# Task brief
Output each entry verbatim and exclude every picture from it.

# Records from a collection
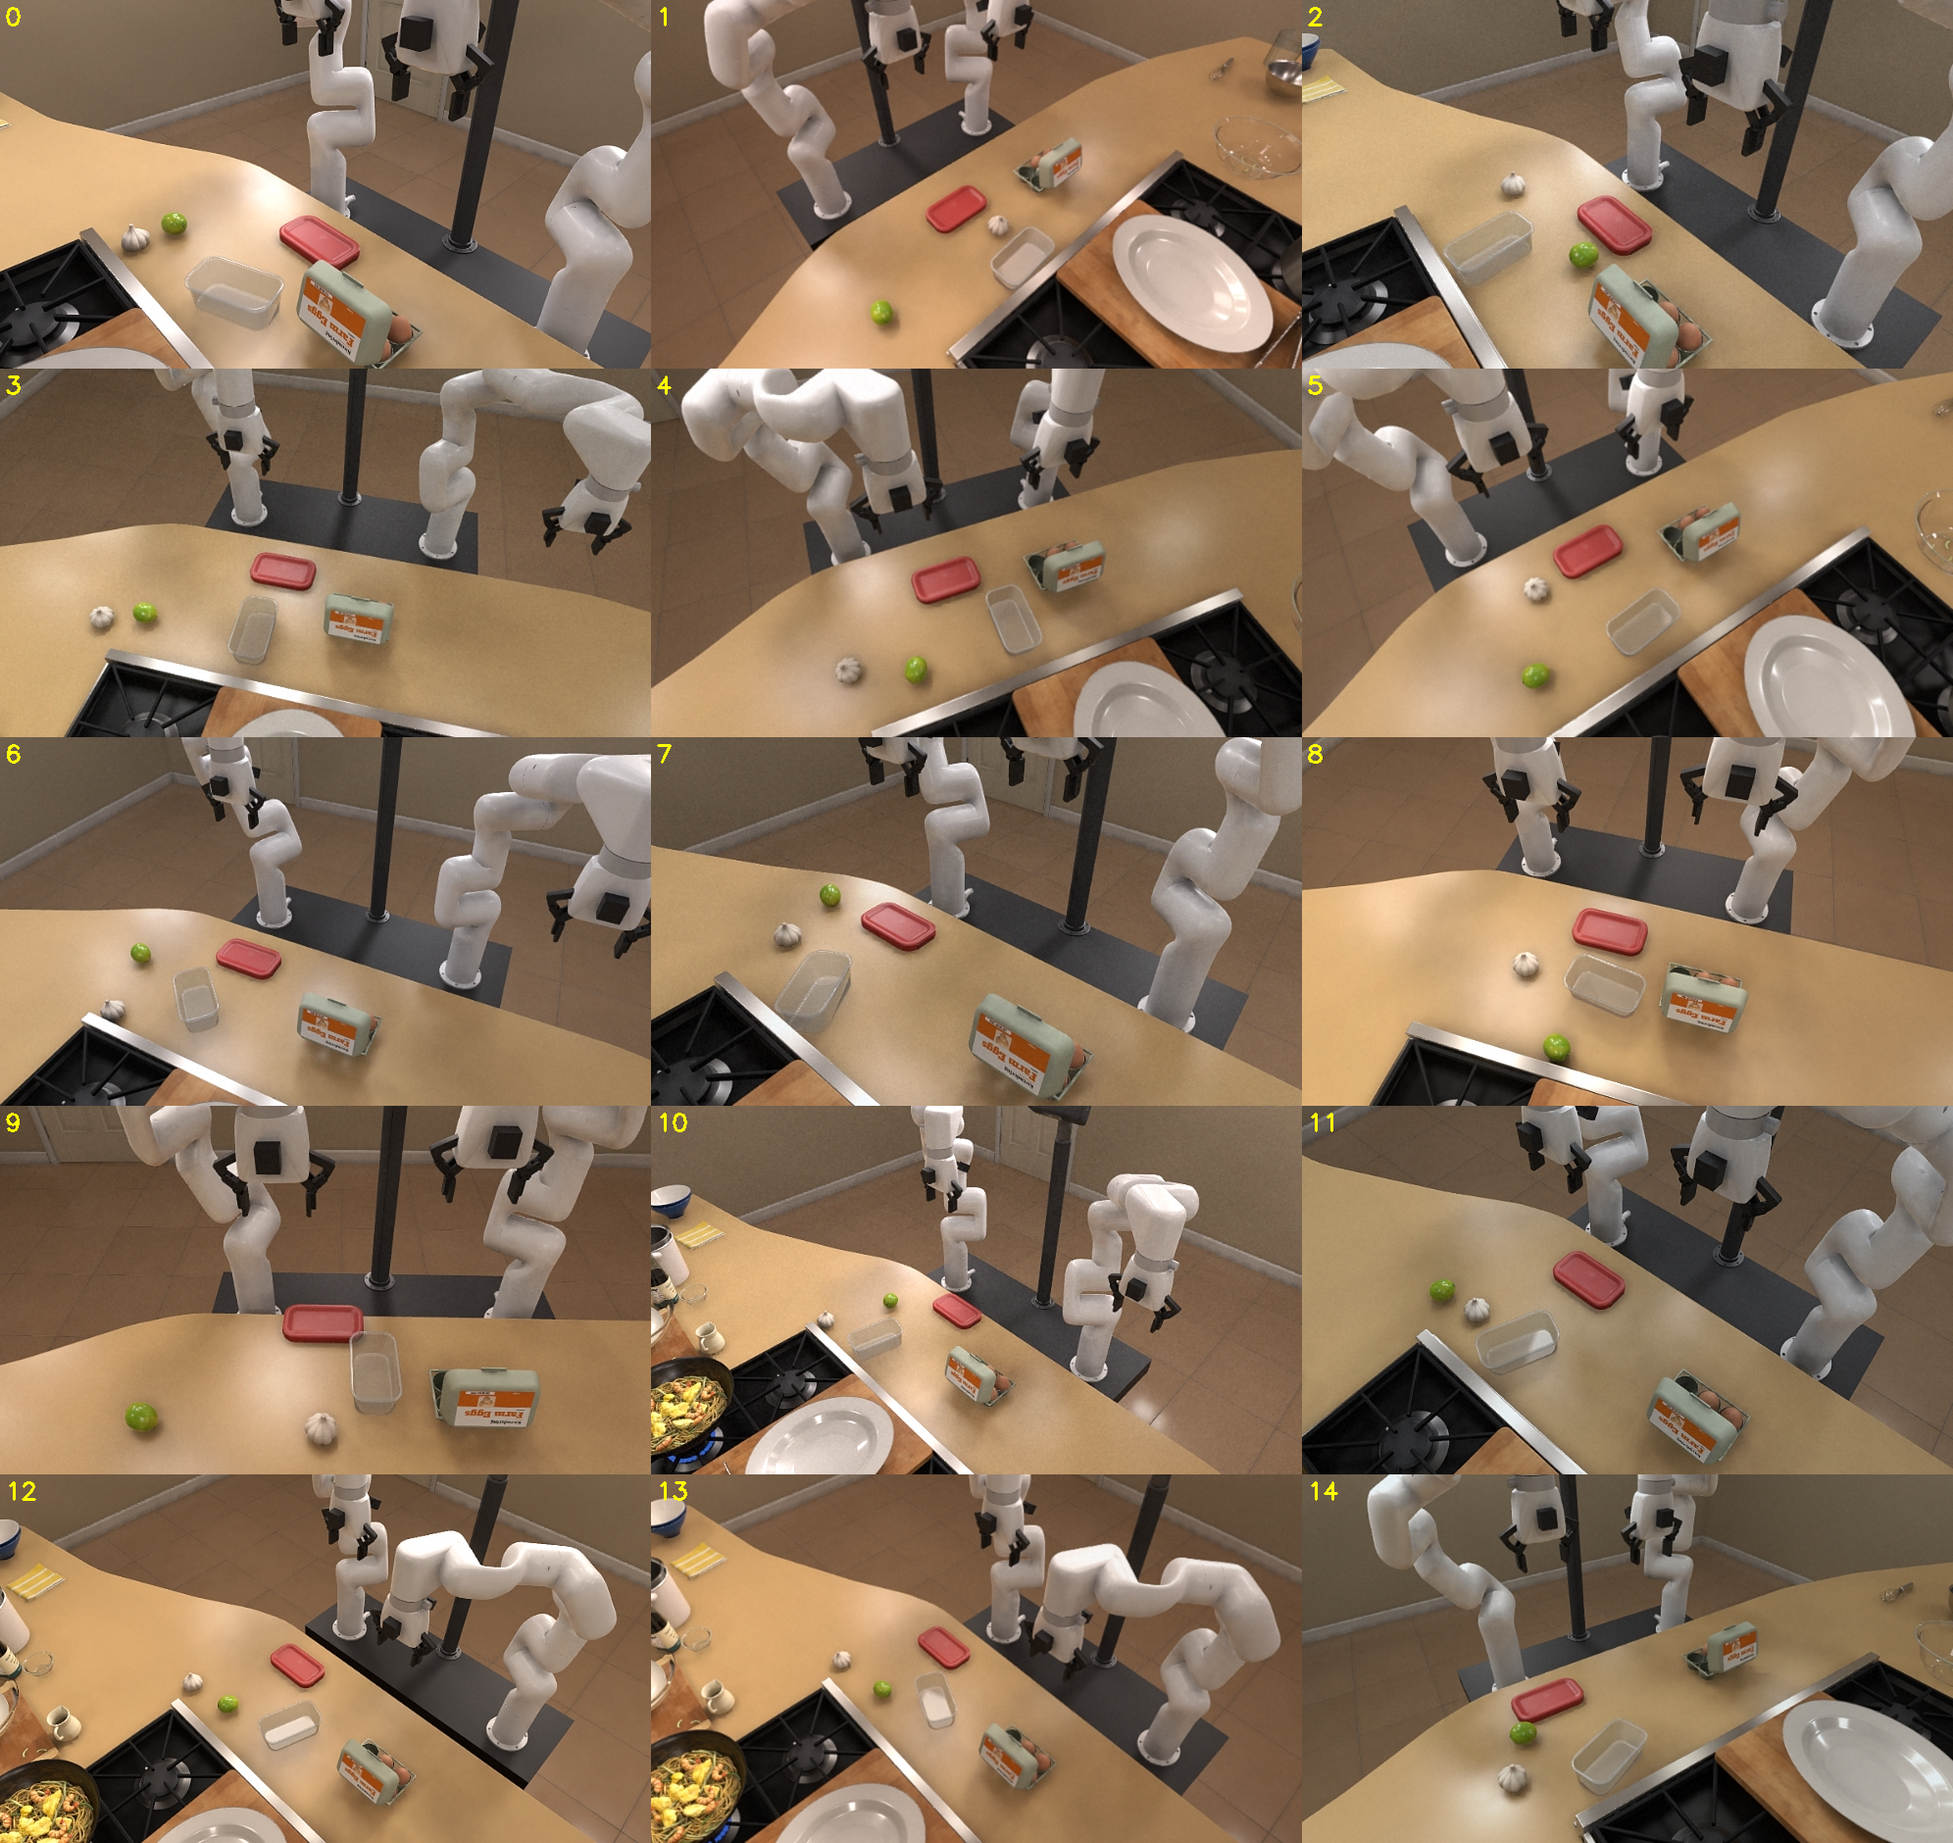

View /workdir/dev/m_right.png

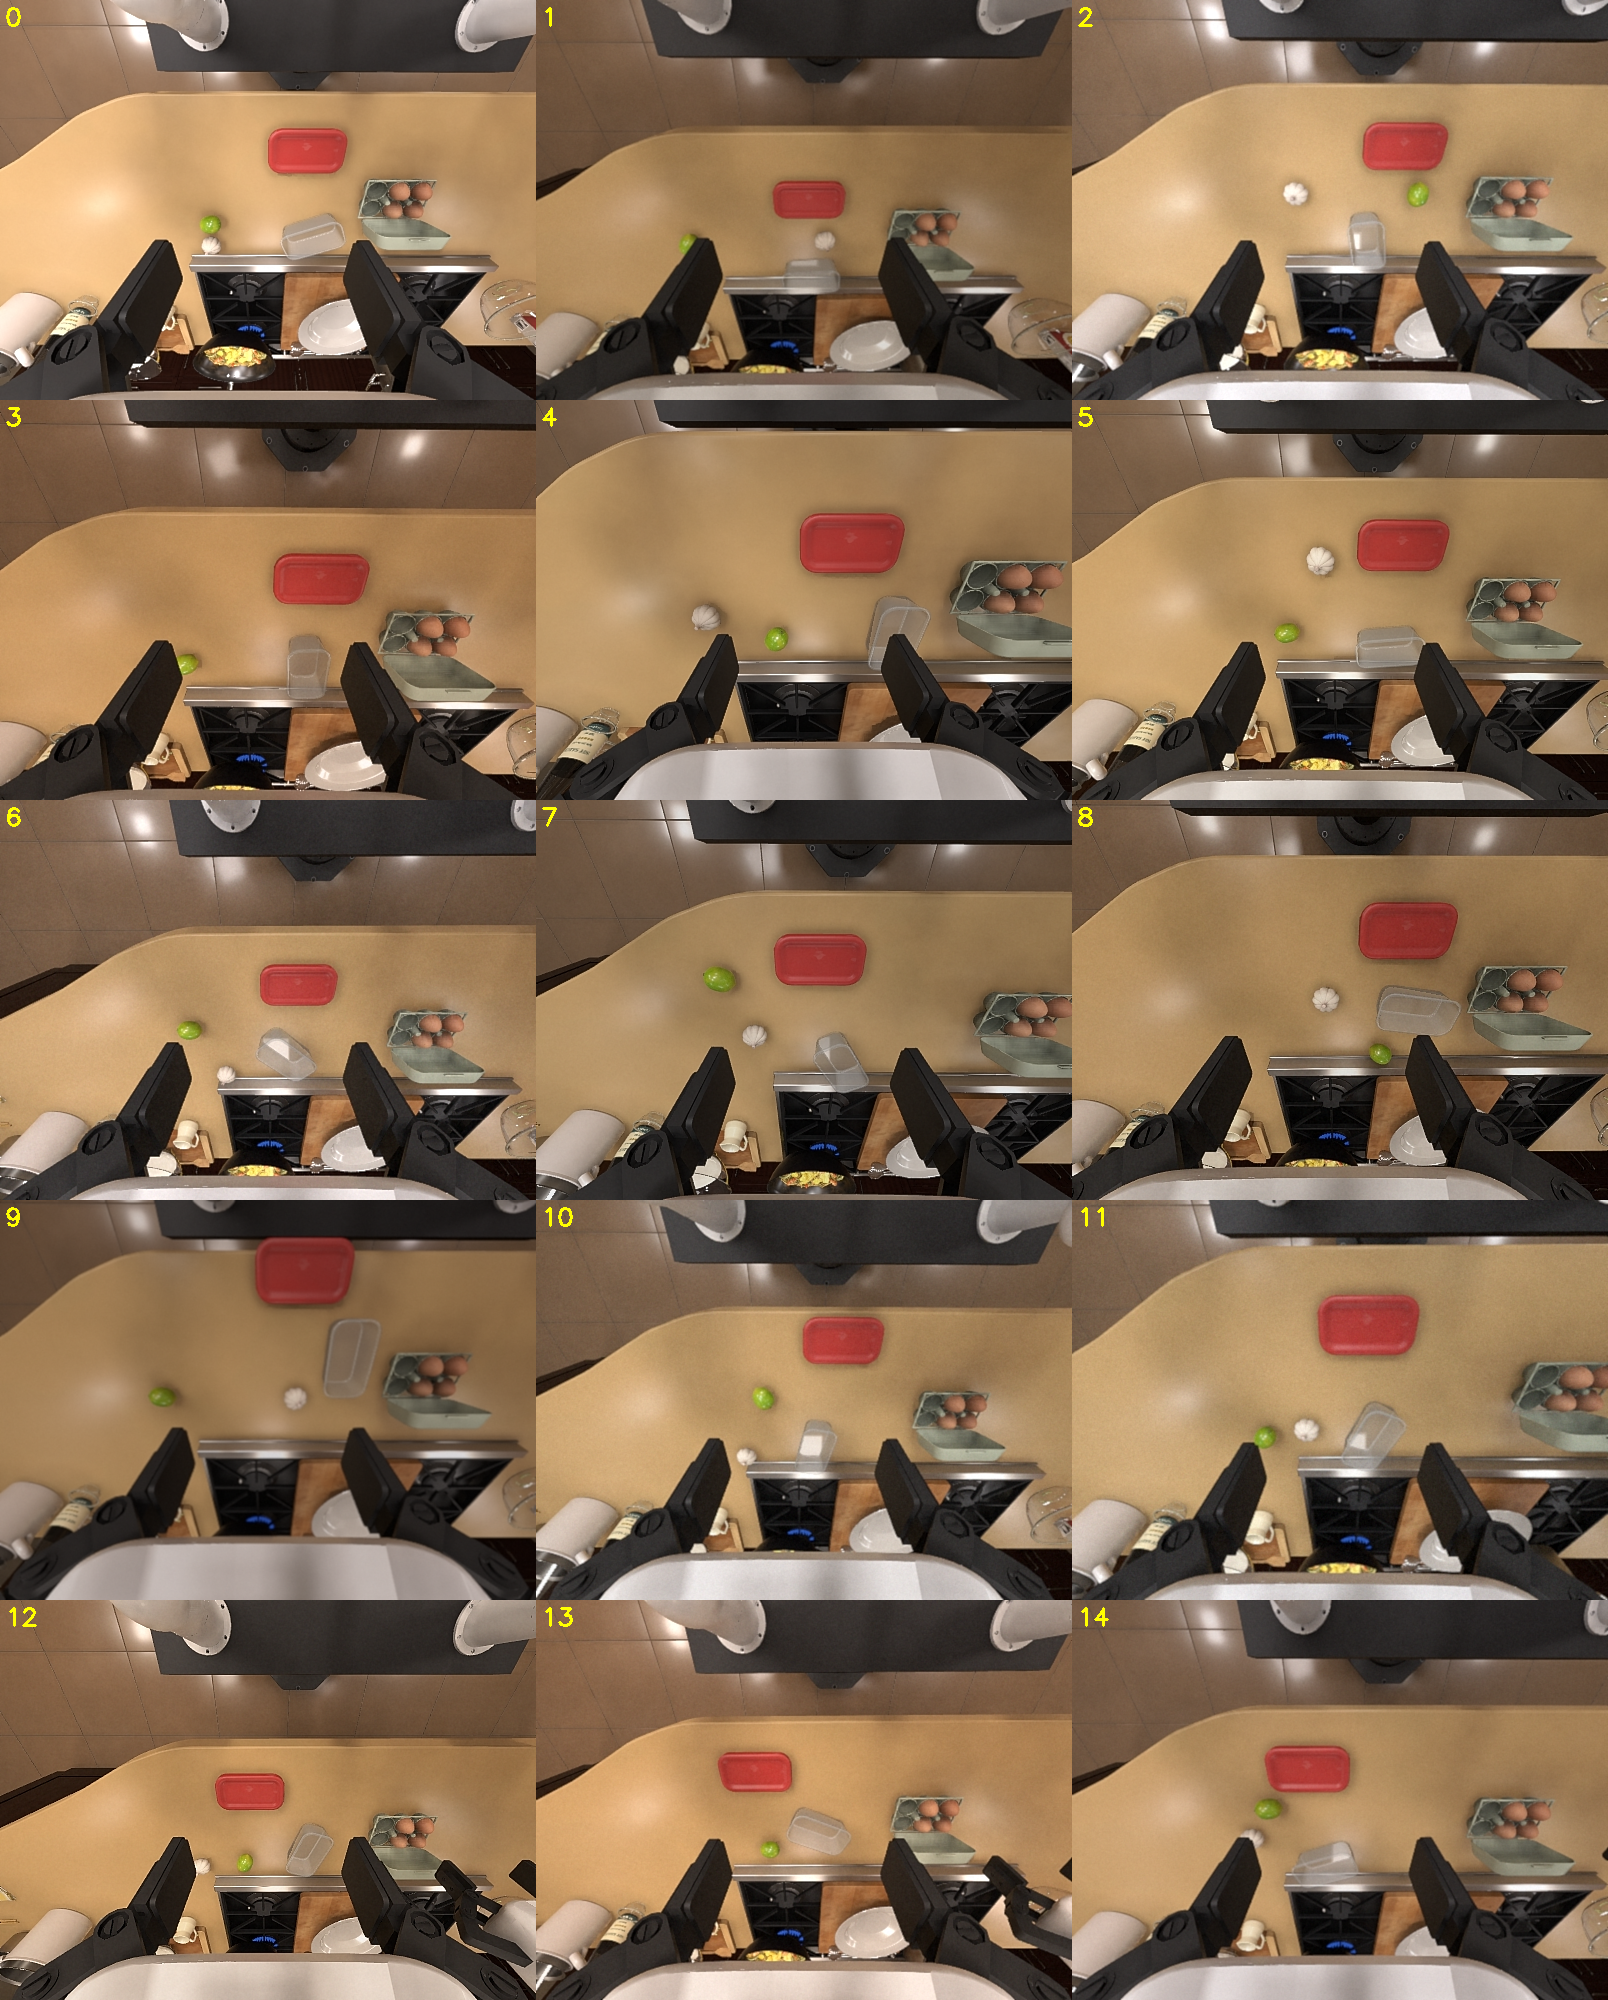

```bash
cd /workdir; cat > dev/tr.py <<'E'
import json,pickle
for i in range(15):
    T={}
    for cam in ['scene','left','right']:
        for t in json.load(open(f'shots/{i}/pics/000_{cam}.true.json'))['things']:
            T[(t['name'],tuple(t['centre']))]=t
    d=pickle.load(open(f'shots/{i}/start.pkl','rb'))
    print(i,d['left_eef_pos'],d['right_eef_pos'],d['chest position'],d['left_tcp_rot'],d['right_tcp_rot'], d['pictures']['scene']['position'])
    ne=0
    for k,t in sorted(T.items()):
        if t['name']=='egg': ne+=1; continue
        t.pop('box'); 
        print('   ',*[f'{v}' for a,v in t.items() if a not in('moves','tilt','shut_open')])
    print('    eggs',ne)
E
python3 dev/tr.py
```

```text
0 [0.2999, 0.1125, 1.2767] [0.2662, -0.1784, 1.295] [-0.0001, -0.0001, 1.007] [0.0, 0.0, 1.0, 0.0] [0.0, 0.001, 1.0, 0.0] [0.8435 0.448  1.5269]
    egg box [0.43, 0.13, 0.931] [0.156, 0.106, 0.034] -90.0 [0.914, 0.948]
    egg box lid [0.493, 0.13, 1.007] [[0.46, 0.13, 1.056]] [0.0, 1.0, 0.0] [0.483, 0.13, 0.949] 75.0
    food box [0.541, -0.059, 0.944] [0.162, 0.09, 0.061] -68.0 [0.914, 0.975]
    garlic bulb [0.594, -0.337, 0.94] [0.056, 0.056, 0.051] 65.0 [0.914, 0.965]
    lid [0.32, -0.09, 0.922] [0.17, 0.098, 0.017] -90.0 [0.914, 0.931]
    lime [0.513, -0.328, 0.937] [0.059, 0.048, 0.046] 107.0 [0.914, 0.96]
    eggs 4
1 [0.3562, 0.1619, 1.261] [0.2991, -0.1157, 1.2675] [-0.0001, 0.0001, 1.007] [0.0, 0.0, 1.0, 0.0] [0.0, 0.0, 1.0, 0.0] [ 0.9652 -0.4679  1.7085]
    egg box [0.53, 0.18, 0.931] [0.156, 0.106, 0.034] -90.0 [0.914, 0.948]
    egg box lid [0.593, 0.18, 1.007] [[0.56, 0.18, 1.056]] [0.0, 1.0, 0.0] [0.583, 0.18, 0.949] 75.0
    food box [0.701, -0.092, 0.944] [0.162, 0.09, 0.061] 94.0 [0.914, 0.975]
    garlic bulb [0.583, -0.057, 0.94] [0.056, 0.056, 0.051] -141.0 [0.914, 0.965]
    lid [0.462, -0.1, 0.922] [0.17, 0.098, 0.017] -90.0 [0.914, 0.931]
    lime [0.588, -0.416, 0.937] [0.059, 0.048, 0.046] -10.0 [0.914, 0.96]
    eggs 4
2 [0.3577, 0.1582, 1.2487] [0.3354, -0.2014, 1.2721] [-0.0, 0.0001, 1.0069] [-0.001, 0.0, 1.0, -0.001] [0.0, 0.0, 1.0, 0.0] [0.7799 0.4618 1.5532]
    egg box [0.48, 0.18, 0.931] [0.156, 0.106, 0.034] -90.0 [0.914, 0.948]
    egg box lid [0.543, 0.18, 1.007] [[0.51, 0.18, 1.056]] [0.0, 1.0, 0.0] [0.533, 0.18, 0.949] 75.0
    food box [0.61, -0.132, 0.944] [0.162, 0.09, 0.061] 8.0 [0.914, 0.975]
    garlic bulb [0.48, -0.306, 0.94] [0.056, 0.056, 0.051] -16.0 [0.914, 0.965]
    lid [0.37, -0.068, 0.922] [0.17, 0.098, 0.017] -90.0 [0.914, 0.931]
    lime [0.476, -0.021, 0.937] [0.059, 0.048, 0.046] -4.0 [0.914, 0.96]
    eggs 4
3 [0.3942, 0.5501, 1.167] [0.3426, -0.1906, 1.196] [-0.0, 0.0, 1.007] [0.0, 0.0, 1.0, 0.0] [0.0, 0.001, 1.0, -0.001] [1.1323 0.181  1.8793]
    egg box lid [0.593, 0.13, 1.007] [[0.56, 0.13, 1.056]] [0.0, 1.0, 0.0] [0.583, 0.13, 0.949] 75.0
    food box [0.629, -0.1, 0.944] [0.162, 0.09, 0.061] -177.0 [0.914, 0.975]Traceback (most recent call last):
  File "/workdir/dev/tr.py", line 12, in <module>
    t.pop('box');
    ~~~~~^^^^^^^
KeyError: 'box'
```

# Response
View /workdir/dev/m_right.png


```bash
cd /workdir; cat > dev/tr.py <<'E'
import json,pickle
for i in range(15):
    T={}
    for cam in ['scene','left','right']:
        for t in json.load(open(f'shots/{i}/pics/000_{cam}.true.json'))['things']:
            T[(t['name'],tuple(t['centre']))]=t
    d=pickle.load(open(f'shots/{i}/start.pkl','rb'))
    print(i,d['left_eef_pos'],d['right_eef_pos'],d['chest position'],d['left_tcp_rot'],d['right_tcp_rot'], d['pictures']['scene']['position'])
    ne=0
    for k,t in sorted(T.items()):
        if t['name']=='egg': ne+=1; continue
        t.pop('box'); 
        print('   ',*[f'{v}' for a,v in t.items() if a not in('moves','tilt','shut_open')])
    print('    eggs',ne)
E
python3 dev/tr.py
```

```text
0 [0.2999, 0.1125, 1.2767] [0.2662, -0.1784, 1.295] [-0.0001, -0.0001, 1.007] [0.0, 0.0, 1.0, 0.0] [0.0, 0.001, 1.0, 0.0] [0.8435 0.448  1.5269]
    egg box [0.43, 0.13, 0.931] [0.156, 0.106, 0.034] -90.0 [0.914, 0.948]
    egg box lid [0.493, 0.13, 1.007] [[0.46, 0.13, 1.056]] [0.0, 1.0, 0.0] [0.483, 0.13, 0.949] 75.0
    food box [0.541, -0.059, 0.944] [0.162, 0.09, 0.061] -68.0 [0.914, 0.975]
    garlic bulb [0.594, -0.337, 0.94] [0.056, 0.056, 0.051] 65.0 [0.914, 0.965]
    lid [0.32, -0.09, 0.922] [0.17, 0.098, 0.017] -90.0 [0.914, 0.931]
    lime [0.513, -0.328, 0.937] [0.059, 0.048, 0.046] 107.0 [0.914, 0.96]
    eggs 4
1 [0.3562, 0.1619, 1.261] [0.2991, -0.1157, 1.2675] [-0.0001, 0.0001, 1.007] [0.0, 0.0, 1.0, 0.0] [0.0, 0.0, 1.0, 0.0] [ 0.9652 -0.4679  1.7085]
    egg box [0.53, 0.18, 0.931] [0.156, 0.106, 0.034] -90.0 [0.914, 0.948]
    egg box lid [0.593, 0.18, 1.007] [[0.56, 0.18, 1.056]] [0.0, 1.0, 0.0] [0.583, 0.18, 0.949] 75.0
    food box [0.701, -0.092, 0.944] [0.162, 0.09, 0.061] 94.0 [0.914, 0.975]
    garlic bulb [0.583, -0.057, 0.94] [0.056, 0.056, 0.051] -141.0 [0.914, 0.965]
    lid [0.462, -0.1, 0.922] [0.17, 0.098, 0.017] -90.0 [0.914, 0.931]
    lime [0.588, -0.416, 0.937] [0.059, 0.048, 0.046] -10.0 [0.914, 0.96]
    eggs 4
2 [0.3577, 0.1582, 1.2487] [0.3354, -0.2014, 1.2721] [-0.0, 0.0001, 1.0069] [-0.001, 0.0, 1.0, -0.001] [0.0, 0.0, 1.0, 0.0] [0.7799 0.4618 1.5532]
    egg box [0.48, 0.18, 0.931] [0.156, 0.106, 0.034] -90.0 [0.914, 0.948]
    egg box lid [0.543, 0.18, 1.007] [[0.51, 0.18, 1.056]] [0.0, 1.0, 0.0] [0.533, 0.18, 0.949] 75.0
    food box [0.61, -0.132, 0.944] [0.162, 0.09, 0.061] 8.0 [0.914, 0.975]
    garlic bulb [0.48, -0.306, 0.94] [0.056, 0.056, 0.051] -16.0 [0.914, 0.965]
    lid [0.37, -0.068, 0.922] [0.17, 0.098, 0.017] -90.0 [0.914, 0.931]
    lime [0.476, -0.021, 0.937] [0.059, 0.048, 0.046] -4.0 [0.914, 0.96]
    eggs 4
3 [0.3942, 0.5501, 1.167] [0.3426, -0.1906, 1.196] [-0.0, 0.0, 1.007] [0.0, 0.0, 1.0, 0.0] [0.0, 0.001, 1.0, -0.001] [1.1323 0.181  1.8793]
    egg box lid [0.593, 0.13, 1.007] [[0.56, 0.13, 1.056]] [0.0, 1.0, 0.0] [0.583, 0.13, 0.949] 75.0
    food box [0.629, -0.1, 0.944] [0.162, 0.09, 0.061] -177.0 [0.914, 0.975]Traceback (most recent call last):
  File "/workdir/dev/tr.py", line 12, in <module>
    t.pop('box');
    ~~~~~^^^^^^^
KeyError: 'box'
```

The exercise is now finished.